Geoff Meggs, Vancouver City Councillor 2008 – 2017 | Chief of Staff to Premier John Horgan, 2017 – 2022

Alas. As much as VanRamblings enjoys a good conspiracy theory, in point of fact, privately, Mr. Meggs was telling his intimates that he had proposed the Kevin Falcon “theory” arising from his concern that, given the polling that has the NDP riding high in the polls and seemingly undefeatable, he is concerned that NDP supporters very well may not volunteer at their MLA’s campaign offices once the writ is dropped this upcoming September, and further that New Democratic Party voters will stay home, and not vote at the advance polls or cast a ballot on election day.

Every vote counts.
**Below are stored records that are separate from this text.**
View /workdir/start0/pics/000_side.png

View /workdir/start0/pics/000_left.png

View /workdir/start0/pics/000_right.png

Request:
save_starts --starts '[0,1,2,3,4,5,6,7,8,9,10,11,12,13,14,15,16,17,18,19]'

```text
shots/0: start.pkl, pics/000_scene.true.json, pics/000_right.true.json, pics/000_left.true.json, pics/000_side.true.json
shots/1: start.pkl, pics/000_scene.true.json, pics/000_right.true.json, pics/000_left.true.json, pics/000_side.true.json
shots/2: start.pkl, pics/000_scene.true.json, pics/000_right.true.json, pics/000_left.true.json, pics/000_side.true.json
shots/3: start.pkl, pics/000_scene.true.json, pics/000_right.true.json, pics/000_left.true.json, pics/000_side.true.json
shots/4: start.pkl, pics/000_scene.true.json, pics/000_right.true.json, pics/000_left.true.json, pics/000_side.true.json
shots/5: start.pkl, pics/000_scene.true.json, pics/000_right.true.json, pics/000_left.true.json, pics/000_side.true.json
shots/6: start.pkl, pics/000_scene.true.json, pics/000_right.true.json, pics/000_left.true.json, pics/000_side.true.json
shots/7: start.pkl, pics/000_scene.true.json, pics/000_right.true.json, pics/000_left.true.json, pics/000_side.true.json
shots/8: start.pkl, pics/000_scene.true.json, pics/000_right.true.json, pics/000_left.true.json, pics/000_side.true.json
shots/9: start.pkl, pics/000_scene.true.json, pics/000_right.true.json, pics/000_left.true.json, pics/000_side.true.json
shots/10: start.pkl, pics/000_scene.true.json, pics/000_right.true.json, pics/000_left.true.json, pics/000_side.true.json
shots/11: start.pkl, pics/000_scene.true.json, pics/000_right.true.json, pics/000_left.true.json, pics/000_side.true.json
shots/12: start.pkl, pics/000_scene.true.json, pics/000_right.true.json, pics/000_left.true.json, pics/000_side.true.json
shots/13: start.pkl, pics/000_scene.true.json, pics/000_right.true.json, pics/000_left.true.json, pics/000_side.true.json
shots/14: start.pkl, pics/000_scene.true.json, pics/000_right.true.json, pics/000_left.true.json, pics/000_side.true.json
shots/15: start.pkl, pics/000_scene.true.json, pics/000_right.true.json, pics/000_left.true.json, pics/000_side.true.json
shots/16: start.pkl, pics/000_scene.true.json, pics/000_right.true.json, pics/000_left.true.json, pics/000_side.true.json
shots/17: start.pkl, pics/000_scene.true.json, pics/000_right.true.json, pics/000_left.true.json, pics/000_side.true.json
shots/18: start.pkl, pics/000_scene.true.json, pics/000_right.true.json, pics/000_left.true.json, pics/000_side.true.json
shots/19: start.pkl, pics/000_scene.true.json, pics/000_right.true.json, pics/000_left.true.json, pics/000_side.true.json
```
New Democratic Party supporters will have to work as hard as ever in the lead up to, and during the course of British Columbia’s 43rd provincial election, if we wish to ensure the re-election of the David Eby NDP government.


Mayor Ken Sim announces Park Board transition working group

The story of the decision of the Ken Sim-led majority ABC Vancouver administration to eliminate Vancouver’s independent, elected Park Board goes back to March of last year, when Premier David Eby made a proposal to Vancouver’s Mayor to move B.C. Place from its current home adjacent to Rogers Arena to Hastings Park.

While it is true that David Eby has stated that it is probable his government will spend between $300 and $400 million dollars on a renovation of B.C. Place to meet the requirements of the bodies bringing the Invictus Games to British Columbia in 2025, and the FIFA World Cup to Vancouver in 2026, in fact reliable sources have told VanRamblings that the long term plans for B.C. Place involves moving the aging stadium to Hastings Park, over which the City of Vancouver has jurisdiction.

As you might well expect, development and growth — and an expansion of our transit system — is at the heart of the decision by the Premier.

In addition, in eliminating the independent, elected Park Board, ABC Vancouver’s financial backers’ fondest wishes will be realized, as whole tracts of previous park / open green space will be available for development, to build, build, build

And, of course, the mega-developer Aquilini family is very much involved, as well.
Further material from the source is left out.